Stress Can Turn HIV Into AIDS Faster

From the WebMD Archives

Aug. 18, 2000 -- HIV, the virus that causes AIDS, is difficult enough to manage under the best conditions. But add in aggravating factors, such as stress, and according to a new study, the medical situation gets even worse.

In the current issue of the American Journal of Psychiatry, the studyshows that men who are infected with HIV progress to AIDS more rapidly if they are experiencing stressful life events or don't feel that they have much support from people around them.

"We also found that cortisol, which is a hormone related to stress levels, and denial, when men said to themselves, 'No, this really isn't happening to me,' or 'If I just don't think about it, it will go away,' were also related to progression to AIDS from HIV infection," Jane Leserman, PhD, tells WebMD. Leserman is research associate professor of psychiatry at the University of North Carolina at Chapel Hill.

But the researchers' findings go beyond HIV men. "Other research has shown that these types of factors are also important in other diseases, such as cancer and heart disease. We need to start paying attention to how someone's state of mind may have an effect on disease," Leserman says.

Leserman and her colleagues studied more than 80 HIV-positive men in North Carolina. All of the men were self-reported homosexuals and did not have any symptoms of AIDS when they started the study, nor did they take any medications for HIV infection.
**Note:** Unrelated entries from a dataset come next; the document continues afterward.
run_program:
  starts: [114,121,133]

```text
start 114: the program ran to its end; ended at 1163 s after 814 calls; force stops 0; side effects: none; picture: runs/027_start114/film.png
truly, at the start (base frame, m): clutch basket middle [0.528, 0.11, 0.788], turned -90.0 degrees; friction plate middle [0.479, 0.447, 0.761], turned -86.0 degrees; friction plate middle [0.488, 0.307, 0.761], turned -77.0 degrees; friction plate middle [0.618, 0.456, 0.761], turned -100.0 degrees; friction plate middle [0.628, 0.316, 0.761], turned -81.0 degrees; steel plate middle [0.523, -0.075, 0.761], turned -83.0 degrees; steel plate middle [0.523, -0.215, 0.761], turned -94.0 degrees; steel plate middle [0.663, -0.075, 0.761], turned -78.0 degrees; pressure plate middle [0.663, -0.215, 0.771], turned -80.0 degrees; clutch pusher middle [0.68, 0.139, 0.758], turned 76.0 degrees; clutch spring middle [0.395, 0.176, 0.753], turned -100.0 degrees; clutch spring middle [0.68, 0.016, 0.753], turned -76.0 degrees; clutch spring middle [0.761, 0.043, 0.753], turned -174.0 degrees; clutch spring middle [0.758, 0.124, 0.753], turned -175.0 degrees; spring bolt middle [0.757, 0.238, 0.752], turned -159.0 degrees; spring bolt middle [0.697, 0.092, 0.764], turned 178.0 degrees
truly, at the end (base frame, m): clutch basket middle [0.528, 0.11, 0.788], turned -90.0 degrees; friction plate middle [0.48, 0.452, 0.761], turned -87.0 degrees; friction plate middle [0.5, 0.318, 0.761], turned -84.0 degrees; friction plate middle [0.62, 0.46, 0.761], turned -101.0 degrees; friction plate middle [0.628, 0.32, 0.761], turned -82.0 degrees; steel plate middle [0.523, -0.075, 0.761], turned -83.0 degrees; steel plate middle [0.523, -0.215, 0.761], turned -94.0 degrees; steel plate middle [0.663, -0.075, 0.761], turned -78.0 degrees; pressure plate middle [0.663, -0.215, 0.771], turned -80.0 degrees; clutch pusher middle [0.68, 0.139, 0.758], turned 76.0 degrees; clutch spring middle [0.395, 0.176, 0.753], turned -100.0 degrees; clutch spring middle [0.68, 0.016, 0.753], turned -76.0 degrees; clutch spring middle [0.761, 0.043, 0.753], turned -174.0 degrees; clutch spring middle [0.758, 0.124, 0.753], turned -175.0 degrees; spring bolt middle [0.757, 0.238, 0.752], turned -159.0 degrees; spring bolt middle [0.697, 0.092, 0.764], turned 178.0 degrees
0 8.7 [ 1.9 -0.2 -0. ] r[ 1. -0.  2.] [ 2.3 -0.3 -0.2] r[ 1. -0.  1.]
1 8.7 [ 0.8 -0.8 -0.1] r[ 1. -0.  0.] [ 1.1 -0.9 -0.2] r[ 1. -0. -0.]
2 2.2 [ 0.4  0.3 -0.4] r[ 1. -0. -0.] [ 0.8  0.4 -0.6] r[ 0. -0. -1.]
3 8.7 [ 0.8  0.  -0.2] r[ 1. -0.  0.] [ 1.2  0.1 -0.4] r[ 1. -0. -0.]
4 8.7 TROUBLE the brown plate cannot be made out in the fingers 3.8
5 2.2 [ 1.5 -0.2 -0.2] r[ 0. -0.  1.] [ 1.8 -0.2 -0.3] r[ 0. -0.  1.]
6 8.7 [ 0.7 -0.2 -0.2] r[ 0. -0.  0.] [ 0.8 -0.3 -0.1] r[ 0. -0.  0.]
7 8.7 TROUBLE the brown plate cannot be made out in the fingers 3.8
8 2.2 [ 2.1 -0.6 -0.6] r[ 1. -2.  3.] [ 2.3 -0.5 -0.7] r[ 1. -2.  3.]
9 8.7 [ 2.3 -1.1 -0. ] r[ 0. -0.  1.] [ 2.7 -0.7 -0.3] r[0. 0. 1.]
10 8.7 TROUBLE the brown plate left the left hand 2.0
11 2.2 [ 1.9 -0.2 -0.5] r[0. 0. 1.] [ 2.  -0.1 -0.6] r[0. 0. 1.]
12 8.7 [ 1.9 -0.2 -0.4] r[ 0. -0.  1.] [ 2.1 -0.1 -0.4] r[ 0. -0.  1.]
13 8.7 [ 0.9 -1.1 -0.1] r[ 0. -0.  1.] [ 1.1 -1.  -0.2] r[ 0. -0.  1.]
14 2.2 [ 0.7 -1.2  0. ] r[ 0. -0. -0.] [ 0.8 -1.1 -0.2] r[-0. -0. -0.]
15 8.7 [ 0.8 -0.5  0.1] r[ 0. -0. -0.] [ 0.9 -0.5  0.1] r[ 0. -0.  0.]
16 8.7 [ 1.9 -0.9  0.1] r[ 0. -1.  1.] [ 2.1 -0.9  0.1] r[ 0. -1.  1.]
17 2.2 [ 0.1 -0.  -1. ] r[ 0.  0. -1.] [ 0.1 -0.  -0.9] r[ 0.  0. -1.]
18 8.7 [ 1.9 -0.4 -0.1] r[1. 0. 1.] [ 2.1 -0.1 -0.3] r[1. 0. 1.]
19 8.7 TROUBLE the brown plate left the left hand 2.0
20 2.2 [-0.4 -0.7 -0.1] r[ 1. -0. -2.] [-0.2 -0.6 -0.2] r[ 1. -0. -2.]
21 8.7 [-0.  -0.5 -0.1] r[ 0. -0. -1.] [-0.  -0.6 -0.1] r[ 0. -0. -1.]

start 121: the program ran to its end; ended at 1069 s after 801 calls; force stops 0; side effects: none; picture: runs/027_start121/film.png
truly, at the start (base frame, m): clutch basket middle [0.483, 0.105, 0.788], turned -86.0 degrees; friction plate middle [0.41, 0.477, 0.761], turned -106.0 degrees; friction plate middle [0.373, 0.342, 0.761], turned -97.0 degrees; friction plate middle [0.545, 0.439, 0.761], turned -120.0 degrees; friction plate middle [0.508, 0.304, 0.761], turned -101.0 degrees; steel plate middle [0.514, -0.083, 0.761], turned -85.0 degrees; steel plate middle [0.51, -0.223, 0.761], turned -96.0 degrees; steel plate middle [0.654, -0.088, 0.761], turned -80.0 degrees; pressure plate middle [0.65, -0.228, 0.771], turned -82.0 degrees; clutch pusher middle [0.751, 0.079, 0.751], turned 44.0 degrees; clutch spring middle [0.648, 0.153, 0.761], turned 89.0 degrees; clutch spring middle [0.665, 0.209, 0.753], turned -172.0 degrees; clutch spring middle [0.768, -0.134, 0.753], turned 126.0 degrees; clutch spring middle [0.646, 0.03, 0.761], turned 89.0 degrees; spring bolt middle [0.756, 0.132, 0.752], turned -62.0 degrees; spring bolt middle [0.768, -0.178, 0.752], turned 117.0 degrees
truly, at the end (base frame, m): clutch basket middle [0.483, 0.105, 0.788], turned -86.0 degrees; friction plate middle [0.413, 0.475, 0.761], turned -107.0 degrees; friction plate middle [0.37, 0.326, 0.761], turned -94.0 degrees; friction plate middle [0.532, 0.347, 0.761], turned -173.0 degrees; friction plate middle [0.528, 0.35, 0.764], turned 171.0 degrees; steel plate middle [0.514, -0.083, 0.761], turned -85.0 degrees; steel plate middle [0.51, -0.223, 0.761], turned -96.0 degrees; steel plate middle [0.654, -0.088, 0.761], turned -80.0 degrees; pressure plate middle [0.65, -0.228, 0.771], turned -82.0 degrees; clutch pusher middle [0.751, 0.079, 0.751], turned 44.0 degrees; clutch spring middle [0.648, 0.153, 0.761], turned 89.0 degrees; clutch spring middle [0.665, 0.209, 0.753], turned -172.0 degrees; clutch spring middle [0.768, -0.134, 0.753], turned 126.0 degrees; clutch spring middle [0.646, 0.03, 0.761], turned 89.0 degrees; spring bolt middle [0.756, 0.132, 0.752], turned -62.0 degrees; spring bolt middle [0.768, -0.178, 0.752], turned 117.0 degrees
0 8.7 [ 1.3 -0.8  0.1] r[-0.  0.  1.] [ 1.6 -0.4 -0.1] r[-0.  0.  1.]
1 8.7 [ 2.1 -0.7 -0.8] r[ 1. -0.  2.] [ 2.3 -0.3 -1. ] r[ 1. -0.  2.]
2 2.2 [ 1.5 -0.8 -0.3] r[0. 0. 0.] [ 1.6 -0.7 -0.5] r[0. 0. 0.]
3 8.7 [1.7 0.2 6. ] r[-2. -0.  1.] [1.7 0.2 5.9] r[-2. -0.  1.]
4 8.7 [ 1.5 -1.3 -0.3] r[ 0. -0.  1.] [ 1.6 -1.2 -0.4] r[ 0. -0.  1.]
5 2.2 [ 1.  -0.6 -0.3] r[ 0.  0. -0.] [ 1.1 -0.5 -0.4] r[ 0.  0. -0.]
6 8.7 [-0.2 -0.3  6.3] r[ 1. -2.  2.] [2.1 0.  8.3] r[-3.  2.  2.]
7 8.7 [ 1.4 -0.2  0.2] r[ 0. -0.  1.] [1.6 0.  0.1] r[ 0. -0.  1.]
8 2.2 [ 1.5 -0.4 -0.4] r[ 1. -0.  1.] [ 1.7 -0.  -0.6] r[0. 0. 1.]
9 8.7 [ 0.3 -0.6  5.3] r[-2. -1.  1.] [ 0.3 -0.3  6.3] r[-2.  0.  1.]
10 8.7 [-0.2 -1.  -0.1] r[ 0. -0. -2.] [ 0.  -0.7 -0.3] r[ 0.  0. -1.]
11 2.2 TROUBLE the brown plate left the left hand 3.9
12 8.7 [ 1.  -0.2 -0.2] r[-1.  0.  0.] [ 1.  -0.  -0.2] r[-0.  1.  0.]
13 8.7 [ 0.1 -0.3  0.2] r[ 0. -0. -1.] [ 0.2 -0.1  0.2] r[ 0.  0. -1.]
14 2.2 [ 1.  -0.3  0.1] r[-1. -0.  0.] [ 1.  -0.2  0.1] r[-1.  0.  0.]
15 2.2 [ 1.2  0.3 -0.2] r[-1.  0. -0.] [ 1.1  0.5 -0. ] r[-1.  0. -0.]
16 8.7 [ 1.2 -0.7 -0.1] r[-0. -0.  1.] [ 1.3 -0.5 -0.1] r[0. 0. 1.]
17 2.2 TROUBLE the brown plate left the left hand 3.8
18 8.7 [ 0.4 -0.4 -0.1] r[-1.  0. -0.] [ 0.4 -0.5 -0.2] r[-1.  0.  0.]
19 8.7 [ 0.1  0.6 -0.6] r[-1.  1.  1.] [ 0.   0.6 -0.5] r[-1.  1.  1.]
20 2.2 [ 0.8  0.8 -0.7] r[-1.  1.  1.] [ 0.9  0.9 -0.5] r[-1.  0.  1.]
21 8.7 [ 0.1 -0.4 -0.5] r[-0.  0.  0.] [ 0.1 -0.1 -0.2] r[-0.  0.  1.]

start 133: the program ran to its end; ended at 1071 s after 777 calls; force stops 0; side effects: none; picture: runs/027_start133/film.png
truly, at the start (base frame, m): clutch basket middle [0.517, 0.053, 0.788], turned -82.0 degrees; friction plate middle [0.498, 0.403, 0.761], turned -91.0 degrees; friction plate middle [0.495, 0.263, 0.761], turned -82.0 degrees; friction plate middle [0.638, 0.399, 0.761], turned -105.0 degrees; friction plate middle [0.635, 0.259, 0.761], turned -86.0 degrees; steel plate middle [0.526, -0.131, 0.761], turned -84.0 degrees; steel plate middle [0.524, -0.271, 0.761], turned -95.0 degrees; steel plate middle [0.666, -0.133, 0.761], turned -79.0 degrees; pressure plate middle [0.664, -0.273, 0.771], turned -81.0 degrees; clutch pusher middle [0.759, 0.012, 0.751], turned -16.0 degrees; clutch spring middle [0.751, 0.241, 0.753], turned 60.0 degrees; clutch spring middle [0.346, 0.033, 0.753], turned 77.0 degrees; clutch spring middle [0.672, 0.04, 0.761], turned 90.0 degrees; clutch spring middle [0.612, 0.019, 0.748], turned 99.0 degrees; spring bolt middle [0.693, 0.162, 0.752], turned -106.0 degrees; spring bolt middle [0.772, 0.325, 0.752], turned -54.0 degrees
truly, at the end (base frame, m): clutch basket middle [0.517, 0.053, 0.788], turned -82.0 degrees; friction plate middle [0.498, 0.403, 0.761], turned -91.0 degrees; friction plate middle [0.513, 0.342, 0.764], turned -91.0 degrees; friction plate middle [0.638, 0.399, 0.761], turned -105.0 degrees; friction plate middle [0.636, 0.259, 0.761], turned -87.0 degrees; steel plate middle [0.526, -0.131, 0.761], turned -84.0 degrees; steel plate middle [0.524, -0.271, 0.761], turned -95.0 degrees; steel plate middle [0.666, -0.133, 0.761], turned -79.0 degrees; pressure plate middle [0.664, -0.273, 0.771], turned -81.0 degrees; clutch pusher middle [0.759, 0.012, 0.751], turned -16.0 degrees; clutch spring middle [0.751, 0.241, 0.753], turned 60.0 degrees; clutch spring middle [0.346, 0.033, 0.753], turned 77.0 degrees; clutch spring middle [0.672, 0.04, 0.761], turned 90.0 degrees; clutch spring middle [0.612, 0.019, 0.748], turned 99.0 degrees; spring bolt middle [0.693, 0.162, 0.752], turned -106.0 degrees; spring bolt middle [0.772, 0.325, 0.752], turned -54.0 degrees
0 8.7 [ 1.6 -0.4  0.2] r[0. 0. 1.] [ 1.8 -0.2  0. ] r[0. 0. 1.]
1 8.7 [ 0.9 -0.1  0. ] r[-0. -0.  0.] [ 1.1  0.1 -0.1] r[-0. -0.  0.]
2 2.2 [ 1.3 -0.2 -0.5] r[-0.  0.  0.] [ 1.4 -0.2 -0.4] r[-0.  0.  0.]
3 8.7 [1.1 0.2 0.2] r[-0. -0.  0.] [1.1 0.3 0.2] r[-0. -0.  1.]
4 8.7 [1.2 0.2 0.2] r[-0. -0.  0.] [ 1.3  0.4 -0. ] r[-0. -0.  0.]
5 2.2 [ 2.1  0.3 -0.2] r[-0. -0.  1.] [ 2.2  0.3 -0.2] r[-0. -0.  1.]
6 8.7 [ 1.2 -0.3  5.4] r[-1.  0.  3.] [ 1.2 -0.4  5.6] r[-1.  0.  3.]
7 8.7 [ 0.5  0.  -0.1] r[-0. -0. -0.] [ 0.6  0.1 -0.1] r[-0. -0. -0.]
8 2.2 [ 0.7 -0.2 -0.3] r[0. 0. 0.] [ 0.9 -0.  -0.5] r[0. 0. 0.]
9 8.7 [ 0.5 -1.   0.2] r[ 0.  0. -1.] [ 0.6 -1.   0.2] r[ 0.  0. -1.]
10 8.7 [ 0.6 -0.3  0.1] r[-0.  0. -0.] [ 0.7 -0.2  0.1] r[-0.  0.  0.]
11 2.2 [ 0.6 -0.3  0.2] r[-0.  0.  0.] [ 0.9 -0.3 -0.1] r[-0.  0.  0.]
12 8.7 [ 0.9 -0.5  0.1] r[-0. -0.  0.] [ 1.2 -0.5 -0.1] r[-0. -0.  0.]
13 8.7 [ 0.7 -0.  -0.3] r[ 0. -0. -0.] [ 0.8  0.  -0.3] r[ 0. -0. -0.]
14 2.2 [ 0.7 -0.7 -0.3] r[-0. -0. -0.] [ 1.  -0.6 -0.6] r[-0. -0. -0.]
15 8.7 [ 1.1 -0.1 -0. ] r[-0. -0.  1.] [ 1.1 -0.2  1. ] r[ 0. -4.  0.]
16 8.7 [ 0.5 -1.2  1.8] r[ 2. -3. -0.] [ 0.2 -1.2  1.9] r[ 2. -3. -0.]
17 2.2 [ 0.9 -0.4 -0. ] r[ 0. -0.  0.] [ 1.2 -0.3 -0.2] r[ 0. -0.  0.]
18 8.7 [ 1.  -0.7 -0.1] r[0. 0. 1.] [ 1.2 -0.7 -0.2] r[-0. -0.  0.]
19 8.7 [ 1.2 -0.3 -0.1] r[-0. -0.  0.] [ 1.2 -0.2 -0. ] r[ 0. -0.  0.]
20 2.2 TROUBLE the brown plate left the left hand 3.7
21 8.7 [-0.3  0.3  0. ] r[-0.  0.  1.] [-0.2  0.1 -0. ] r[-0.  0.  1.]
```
They were seen every six months for up to seven-and-a-half years, and at each visit they were asked a number of questions to assess their mental state and life events. Blood samples also were taken at that time.

Men who reported less social support, more social stressors, who coped with being HIV-positive by denying that fact, and had higher cortisol levels, were more likely to develop AIDS than the other HIV-positive men.

Leserman says doctors often concentrate on treating the body and forget the disease's effect on the person's mind, or the effect of the person's mental state on his disease. "We might consider using cognitive therapy, stress management, and support groups in addition to medications in the treatment of HIV infection."

Marshall Forstein, MD, chair of the commission on AIDS of the American Psychiatric Association, tells WebMD, "What's great about this paper is it says that how we treat people mentally and help them manage their lives may be very important to the outcome of physical illness ... I often say that there's a reason for the neck: It's to connect the head to the body. It's folly to ignore how mental states can impact illness, and not just in HIV infection."

Forstein sees this study and others like it as support for coverage of mental health services as part of health insurance. "We must have parity in health care services," he says. "Our arbitrary and insane distinction between body and brain and our prejudice against mental disorders must be resolved."